En sus últimos trabajos, empezando por Frances Ha (2012) y siguiendo con Mientras seamos jóvenes (2014), el director Noah Baumbach ha examinado la inmadurez patológica como vía de escape de una sociedad alienada, desde distintos puntos de vista. En la primera, se trataba de una veinteañera a punto de cambiar de década que siente la presión de asentarse y establecerse, mientras que en la segunda, el acercamiento era a un matrimonio de mediana edad que no compartía las costumbres que se engloban dentro de aquello llamado “normalidad”, especialmente tener hijos. Estudios en torno a la falta de estabilidad (fundamentalmente sentimental) que, sin embargo, quizás decepcionaban con conclusiones algo conservadoras. Pero con Mistress America, su obra más reciente, Baumbach se decanta por una sátira tan cómica como aguda y mordaz.

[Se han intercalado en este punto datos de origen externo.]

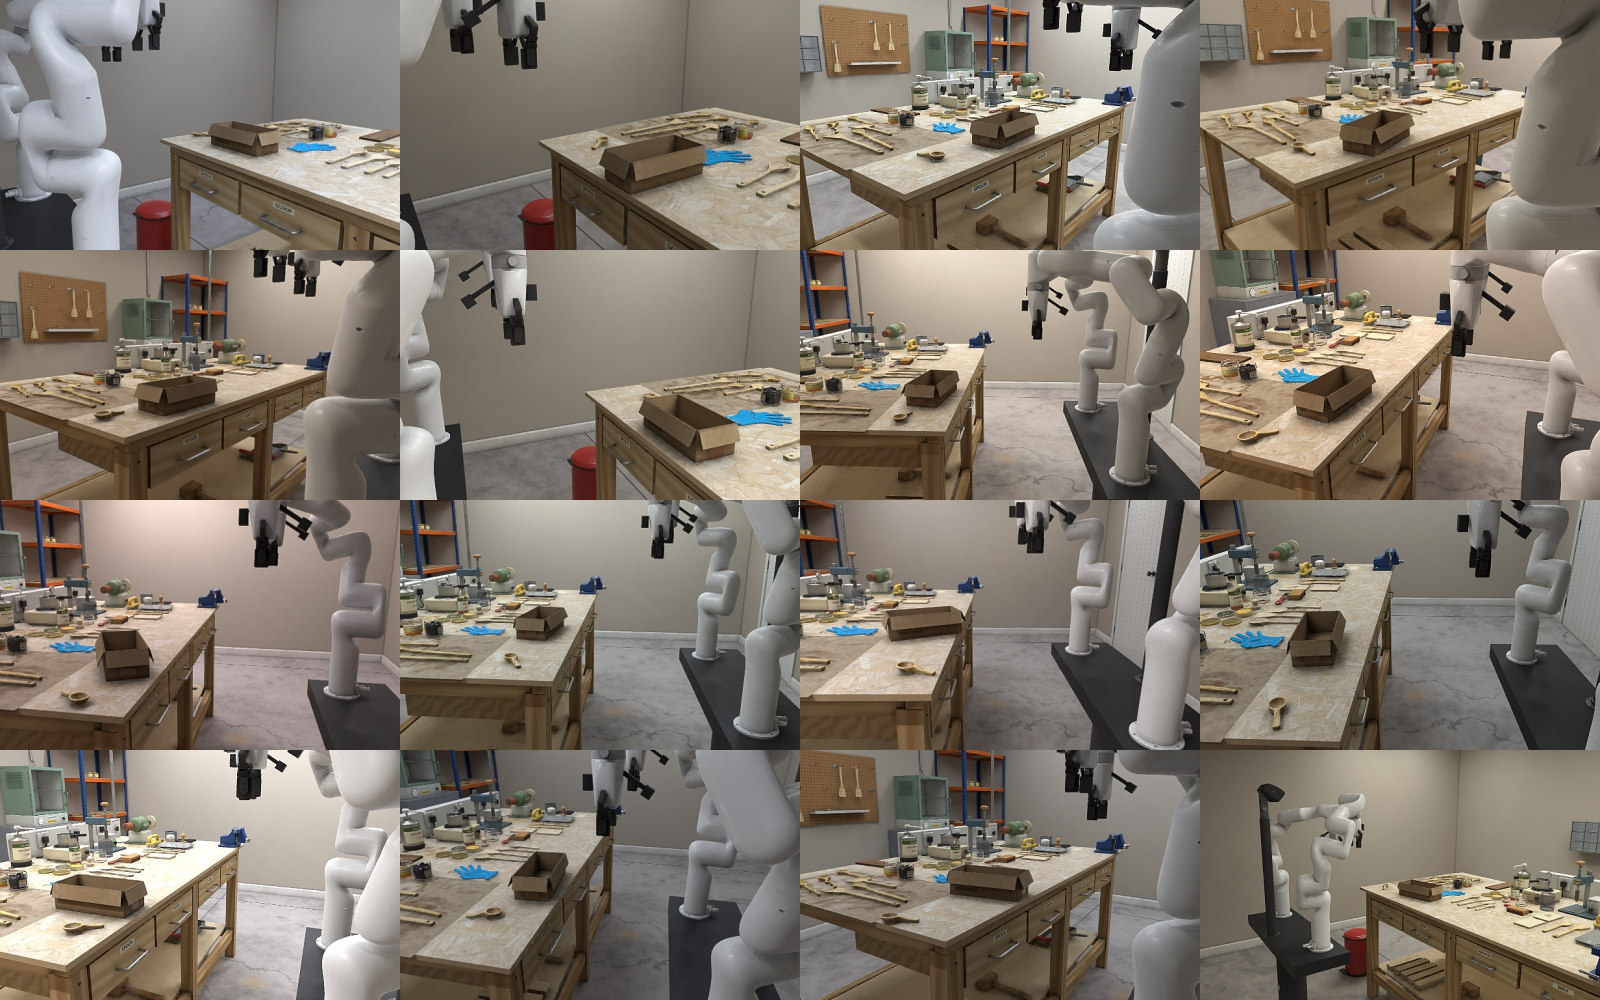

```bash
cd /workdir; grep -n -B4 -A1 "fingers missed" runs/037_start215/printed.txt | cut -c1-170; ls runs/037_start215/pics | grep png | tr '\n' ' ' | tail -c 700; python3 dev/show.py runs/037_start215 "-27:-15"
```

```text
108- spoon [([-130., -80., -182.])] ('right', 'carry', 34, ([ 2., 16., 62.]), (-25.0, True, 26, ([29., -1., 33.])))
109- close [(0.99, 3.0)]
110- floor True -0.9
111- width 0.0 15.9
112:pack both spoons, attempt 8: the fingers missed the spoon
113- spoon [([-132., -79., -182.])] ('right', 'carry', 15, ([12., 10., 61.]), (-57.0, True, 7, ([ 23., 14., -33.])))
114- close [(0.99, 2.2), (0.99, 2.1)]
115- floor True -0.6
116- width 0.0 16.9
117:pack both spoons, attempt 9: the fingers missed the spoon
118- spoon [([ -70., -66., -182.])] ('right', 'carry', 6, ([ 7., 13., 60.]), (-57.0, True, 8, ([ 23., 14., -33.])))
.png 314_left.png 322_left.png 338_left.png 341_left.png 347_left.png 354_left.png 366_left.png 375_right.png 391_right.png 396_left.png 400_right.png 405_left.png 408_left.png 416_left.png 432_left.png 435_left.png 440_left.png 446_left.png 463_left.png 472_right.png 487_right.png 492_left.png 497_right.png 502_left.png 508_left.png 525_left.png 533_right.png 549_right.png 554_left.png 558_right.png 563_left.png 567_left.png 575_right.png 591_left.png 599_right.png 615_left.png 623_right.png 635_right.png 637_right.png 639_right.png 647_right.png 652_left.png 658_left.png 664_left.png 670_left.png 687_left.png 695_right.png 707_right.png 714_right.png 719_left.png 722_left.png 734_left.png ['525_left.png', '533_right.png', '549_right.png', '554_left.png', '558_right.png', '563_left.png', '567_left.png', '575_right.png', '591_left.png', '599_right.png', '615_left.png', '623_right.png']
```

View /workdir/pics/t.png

Mistress America podría funcionar como secuela de Frances Ha, en la que volvemos a las aventuras de su encantadora protagonista 3 años después, tiempo en el que ha crecido y se ha vuelto más refinada. Pero para los muchos que nos preguntábamos que sería de su vida tras haber puesto su nombre en el buzón del que parecía un hogar por fin a largo plazo, la respuesta es la que más sentido tiene: Frances (aquí llamada Brooke) no ha madurado, no se ha centrado y sigue tan perdida como antes, entregándose a esa deliciosa locura de no saber dónde estará mañana. Pero al menos ahora tiene a alguien igual de desorientado ante la que puede fingir e inventarse una existencia tan apasionante como irreal: su futura hermanastra, Tracy, una recién estrenada universitaria que aspira a ser escritora y no encaja en la Gran Manzana.

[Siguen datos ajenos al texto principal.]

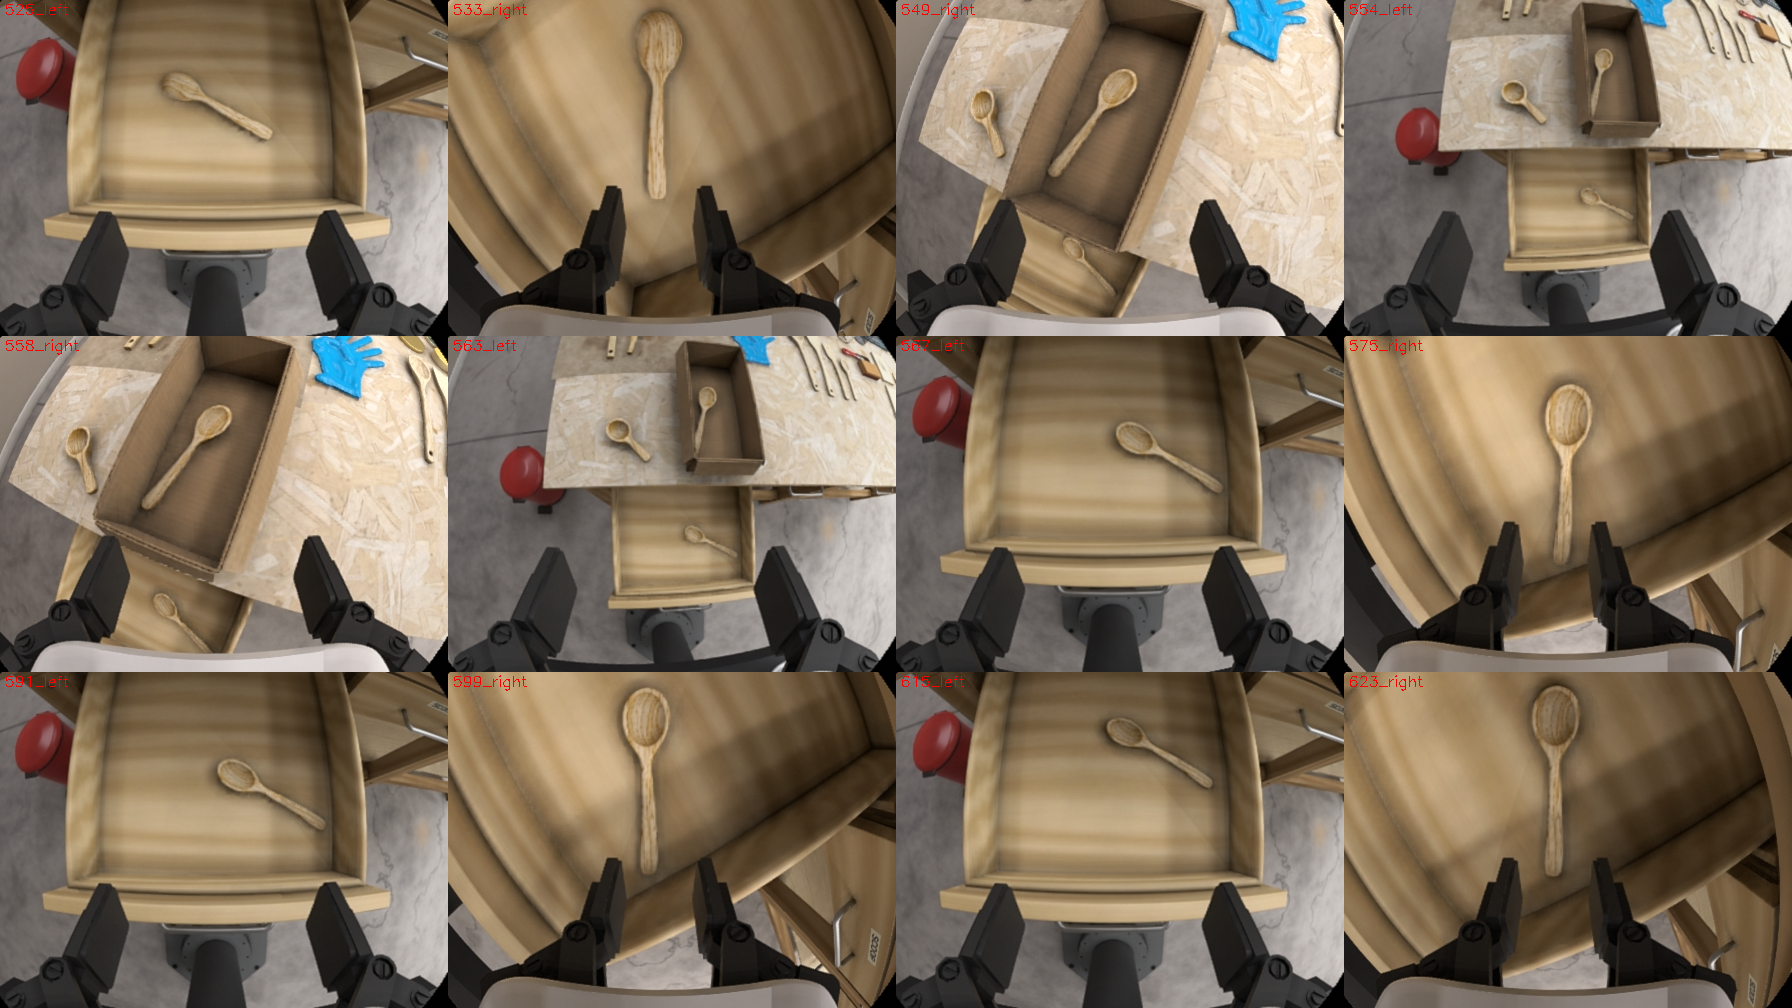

Una vez más Nueva York es el espacio en el que transitan dos almas solitarias condenadas a encontrarse, con un Baumbach más woodyalleniano que nunca en su elegante puesta en escena y una verborrea incesante. En algún momento puede saturar, pero cada diálogo está afiladamente estudiado, y llegan a su cumbre en la larga secuencia de la visita a casa del matrimonio formado por el exnovio y la archienemiga de Brooke. El filme se transforma entonces en una suerte de vodevil francés, lleno de excéntricos caracteres, que juega con los límites del absurdo.
La reina de la función es una vez más Greta Gerwig, que vuelve a ser coguionista tras Frances Ha, aunque esta vez comparte protagonismo con la joven y carismática Lola Kirke. Entre ambas se establece una unión que va más allá de los lazos de sangre, y que abarca dos temas fundamentales del director: la amistad y la confraternidad. El mayor problema al que puede enfrentarse Mistress America es la falta de empatía y de conexión con sus personajes, que dejan de nuevo de resultar entrañables para acercarse al cinismo y la amargura de los de Margot y la boda (2007) o Greenberg (2010).
Baumbach da voz tanto a los treintañeros como a los recién salidos de la adolescencia que tienen prisa por crecer, sin darse cuenta de que, cuando menos se lo esperen, acabarán convertidos en esos “adultos” estancados. Al mismo tiempo, retrata una juventud anacrónica: como veíamos en Mientras seamos jóvenes, eran los más mayores y los más pequeños los que manejaban las nuevas tecnologías, mientras que los jóvenes viven en un limbo de esnobismo atemporal en el que escuchan vinilos o escriben en papel cebolla. Este espíritu abarca toda Mistress America; así, los paseos de las protagonistas al ritmo de sintetizadores nos trasladan a una época indefinida que podría estar vagamente emparentada con los años 80.
Adam Driver y Amanta Seyfried en «Mientras seamos jóvenes» (2014) / Matthew Shear y Lola Kirke en «Mistress America» (2015)
Baumbach sigue buscando hacer un cine generacional, pero el cambio constante del foco de su mirada hace que ésta sea a ratos muy lúcida, y a otros irregular. Con la partida de Brooke a Los Ángeles al final de la película, Mistress America podría ser un punto y aparte y la resolución definitiva de la búsqueda de un sentimiento de (pos)modernidad, que quizás no existe más que en la cabeza nostálgica de Gerwig y del propio director.